Dick Stello served honorably in the uniform of an Air Force pilot during the Korean conflict; perhaps that's one of the reasons why I adored him so much, because my father Larry Barber was also an Air Force pilot in the same war. Dick is buried in the Chapel Hill cemetery in Largo, Florida, not too far from where he lived and died, right next
to a serene, palm tree-ringed pond full of ducks and other local fauna. A little stone bench with his name inscribed on it across from his grave invites rest and peaceful reflection about the meaning of life and other mysteries. Dick's ex-wife Lillian was a soldier of a different kind, but I'm giving her a shout-out today too, for her extraordinary courage during wartime and the character and tenacity that led her out of the hell that was the Warsaw ghetto during World War II to become a productive, healthy mother, wife, and United States citizen who still contributes to her community and her adopted country.

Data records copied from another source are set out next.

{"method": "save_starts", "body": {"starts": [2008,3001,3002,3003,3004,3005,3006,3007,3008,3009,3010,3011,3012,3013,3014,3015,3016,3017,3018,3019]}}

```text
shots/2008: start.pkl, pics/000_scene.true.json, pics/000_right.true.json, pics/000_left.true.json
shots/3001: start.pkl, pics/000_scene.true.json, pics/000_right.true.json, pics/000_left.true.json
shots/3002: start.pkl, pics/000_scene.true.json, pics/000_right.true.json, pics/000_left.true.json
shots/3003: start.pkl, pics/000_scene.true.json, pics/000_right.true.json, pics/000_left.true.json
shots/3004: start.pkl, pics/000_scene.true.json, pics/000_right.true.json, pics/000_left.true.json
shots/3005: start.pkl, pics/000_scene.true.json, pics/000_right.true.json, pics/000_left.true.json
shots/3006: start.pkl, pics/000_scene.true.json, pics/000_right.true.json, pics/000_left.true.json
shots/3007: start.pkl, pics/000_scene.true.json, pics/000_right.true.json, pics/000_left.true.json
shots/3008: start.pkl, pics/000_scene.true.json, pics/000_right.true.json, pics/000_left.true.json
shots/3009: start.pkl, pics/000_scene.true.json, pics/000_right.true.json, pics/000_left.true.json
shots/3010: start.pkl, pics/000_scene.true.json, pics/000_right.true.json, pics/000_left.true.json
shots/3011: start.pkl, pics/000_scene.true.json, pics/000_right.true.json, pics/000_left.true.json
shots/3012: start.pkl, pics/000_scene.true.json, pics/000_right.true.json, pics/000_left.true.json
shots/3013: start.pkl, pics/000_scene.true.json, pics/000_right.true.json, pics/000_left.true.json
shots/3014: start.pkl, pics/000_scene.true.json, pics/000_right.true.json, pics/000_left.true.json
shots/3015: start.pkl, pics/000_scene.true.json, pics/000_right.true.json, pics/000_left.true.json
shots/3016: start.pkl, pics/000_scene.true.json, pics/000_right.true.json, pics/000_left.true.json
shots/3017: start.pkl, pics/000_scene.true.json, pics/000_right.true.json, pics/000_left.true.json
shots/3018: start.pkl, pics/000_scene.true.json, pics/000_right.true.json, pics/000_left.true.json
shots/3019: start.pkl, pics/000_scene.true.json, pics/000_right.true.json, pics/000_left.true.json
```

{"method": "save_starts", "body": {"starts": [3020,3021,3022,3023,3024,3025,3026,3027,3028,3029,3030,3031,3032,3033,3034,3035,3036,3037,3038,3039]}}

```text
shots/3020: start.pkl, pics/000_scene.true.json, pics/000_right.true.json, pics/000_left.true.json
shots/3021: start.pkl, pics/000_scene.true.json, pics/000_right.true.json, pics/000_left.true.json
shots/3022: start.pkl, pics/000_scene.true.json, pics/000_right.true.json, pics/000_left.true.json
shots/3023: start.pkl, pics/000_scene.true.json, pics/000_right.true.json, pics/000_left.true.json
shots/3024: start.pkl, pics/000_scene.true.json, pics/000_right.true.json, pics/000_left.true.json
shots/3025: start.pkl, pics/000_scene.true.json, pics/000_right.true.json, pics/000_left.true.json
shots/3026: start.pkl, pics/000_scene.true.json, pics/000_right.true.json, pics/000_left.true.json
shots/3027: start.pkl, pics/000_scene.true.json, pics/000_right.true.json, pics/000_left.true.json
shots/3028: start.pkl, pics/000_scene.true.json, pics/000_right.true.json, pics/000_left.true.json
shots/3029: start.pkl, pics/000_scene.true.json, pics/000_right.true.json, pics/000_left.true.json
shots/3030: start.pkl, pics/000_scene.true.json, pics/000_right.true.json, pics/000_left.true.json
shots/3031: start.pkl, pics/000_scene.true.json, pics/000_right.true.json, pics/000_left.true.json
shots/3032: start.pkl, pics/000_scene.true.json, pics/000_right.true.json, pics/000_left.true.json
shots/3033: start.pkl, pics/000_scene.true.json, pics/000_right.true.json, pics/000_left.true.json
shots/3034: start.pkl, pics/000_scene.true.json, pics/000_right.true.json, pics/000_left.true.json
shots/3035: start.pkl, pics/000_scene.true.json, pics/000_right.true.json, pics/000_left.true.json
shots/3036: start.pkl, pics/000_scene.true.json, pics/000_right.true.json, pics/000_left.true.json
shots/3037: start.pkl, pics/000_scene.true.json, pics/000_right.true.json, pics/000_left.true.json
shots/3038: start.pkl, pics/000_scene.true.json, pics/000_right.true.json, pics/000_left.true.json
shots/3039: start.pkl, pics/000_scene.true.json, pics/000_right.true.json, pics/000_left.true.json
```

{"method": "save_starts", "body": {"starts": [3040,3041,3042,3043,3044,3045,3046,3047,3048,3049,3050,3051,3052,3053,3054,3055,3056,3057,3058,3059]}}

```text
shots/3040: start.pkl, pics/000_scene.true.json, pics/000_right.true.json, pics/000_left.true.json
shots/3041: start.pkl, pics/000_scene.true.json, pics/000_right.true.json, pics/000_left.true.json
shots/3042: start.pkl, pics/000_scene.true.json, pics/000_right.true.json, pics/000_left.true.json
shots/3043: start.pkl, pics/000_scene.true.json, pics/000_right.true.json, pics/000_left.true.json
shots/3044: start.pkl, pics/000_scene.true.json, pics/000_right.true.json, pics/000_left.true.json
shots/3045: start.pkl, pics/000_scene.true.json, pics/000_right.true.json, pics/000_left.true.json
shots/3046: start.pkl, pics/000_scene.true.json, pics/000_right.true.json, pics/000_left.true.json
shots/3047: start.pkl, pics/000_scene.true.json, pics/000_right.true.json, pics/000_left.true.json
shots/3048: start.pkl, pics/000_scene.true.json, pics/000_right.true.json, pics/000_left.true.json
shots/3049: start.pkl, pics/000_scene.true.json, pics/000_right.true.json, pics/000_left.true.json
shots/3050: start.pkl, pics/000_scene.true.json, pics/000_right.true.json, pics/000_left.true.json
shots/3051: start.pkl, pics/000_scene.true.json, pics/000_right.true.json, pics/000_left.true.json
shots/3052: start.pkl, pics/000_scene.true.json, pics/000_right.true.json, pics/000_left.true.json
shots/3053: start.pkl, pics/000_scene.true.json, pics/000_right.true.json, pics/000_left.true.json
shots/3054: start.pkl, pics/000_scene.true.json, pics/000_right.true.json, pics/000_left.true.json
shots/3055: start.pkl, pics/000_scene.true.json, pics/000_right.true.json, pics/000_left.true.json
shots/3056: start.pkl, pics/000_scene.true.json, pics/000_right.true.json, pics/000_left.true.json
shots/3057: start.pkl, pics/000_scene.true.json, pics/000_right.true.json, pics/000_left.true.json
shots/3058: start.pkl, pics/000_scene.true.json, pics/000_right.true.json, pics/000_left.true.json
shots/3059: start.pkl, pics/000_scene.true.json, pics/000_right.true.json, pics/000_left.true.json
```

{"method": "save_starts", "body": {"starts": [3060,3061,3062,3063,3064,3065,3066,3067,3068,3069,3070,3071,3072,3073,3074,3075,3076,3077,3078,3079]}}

On this day and every day, I pay tribute to the service of our veterans past and present, including my father, USAF pilot James Laurance Barber; my mother, Jaqueline Barber Davies, who did not serve but helped recruit American women for the Navy during World War II in her persona as Winnie the Wave; my great-uncle, Army Colonel Marlon Ellison; Marine Sargeant Bobby Wagner, killed in action in Iraq in 2004; my longtime upstairs neighbor and friend in New York, Dino Cerutti, a pilot in the Army Air Corps during World War II; the men and women of the Army, Navy, Marines, Air Force, Coast Guard, National Guard, and the Reserves; and any and all other support personnel who put their lives on the line to answer the call their country has sounded.